Le match est d’une extraordinaire qualité. Les actions se succèdent pour le plaisir des yeux. On voit José Touré tenter un retourné spectaculaire sur un centre de Bossis. Michel N’Gom inscrire un but que l’arbitre refuse pour un contrôle du bras. Dominique Baratelli s’offrir un vertigineux plongeon aérien sur un centre d’Adonkor. Avec le recul, tout semble avoir été préparé pour le chef-d’œuvre à venir.
Brésilien
40e minute : Adonkor choisit d’alerter José Touré, et lui envoie un ballon aérien. En suivant ce ballon des yeux, Touré entre dans la surface, légèrement décalé sur la gauche. Il est suivi par deux défenseurs parisiens, Tanasi l’arrière droit et Lemoult l’arrière gauche. Le Nantais s’envole, ouvre les bras et accueille le ballon sur sa poitrine – il dit souvent que c’est son geste préféré. Revenu au sol, il ne laisse pas rebondir le ballon. Il le maintient en l’air d’un petit contrôle, puis lui fait décrire un arc de cercle au dessus le lui-même, échappant ainsi à ses deux adversaires tout en s’ouvrant la voie du but. Et sans attendre, Touré frappe le ballon de volée du pied gauche. Il est un peu excentré, mais il frappe juste. Le ballon passe à quelques centimètres du pied d’un Dominique Baratelli désarticulé et s’en va finir sa sublime trajectoire dans le petit filet.
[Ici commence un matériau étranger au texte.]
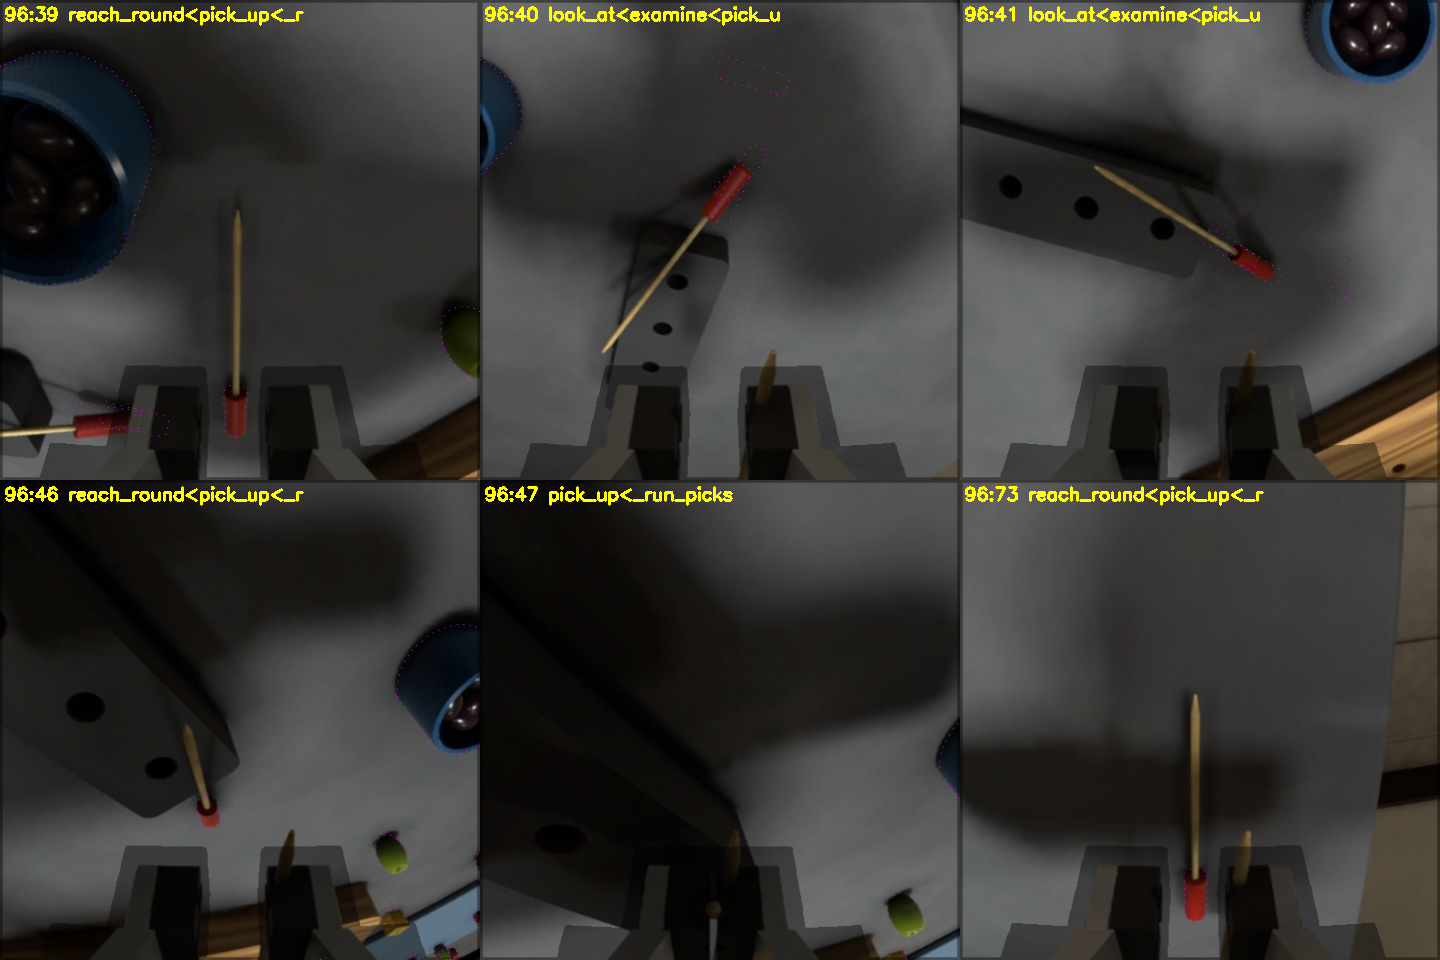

C’est une explosion de plaisir qui secoue le Parc des Princes. Le public applaudit à tout rompre cet enchaînement d’une audace folle. Le banc de touche nantais s’émoustille tandis que le parisien reste béat. Les journalistes cherchent le superlatif qui correspond le mieux à cette arabesque. À la télé, les ralentis défilent, et le commentateur ordonne: "Messieurs, des buts comme ça, on en redemande!"
Sans suite
Un mois plus tôt, le Nantais avait déjà régalé le stade parisien lors de sa première sélection en équipe de France, où il ponctua d’un but de félin une victoire éclatante des Bleus face à la Yougoslavie (4-0). Pour son élégance et son aisance technique, associées à sa peau mate et au maillot jaune de son club, José Touré est fréquemment surnommé le Brésilien. La presse ne résiste pas au plaisir de l’imaginer évoluant aux cotés des Socrates, Zico et Falcao, inoubliables magiciens du récent Mondial espagnol. Des chroniqueurs plus zélés se félicitent de ces touches de couleurs qui illuminent le sport français: Yannick Noah vient de remporter Roland-Garros, Serge Blanco mène le jeu du Quinze de France, et Touré, donc, annonce l’avenir du foot français.
La carrière du Brésilien ne tiendra malheureusement pas toutes ses promesses. José Touré illuminera bien quelques saisons encore les pelouses de l’Hexagone, mais une grave blessure en 1986 accompagnée de différents problèmes d’ordre personnel le rangeront à la marge. José Touré fait désormais partie, avec Jean-Marc Ferreri, Philippe Vercruysse ou Daniel Bravo, de la génération qui devait poursuivre la voie tracée par celle de Platini et Rocheteau, mais dont le talent a volé en éclat face aux turpitudes du foot-business des années 1980.
La suite de la finale de la Coupe de France 1983 n’appartient quant à elle plus au FC Nantes. L’équipe de Jean-Claude Suaudeau s’est laissée griser par son propre jeu, sans s’apercevoir en deuxième période que son adversaire reprenait le dessus. Le Paris Saint Germain inscrira deux buts et remportera la finale (3-2), l’une des plus belles de l’histoire.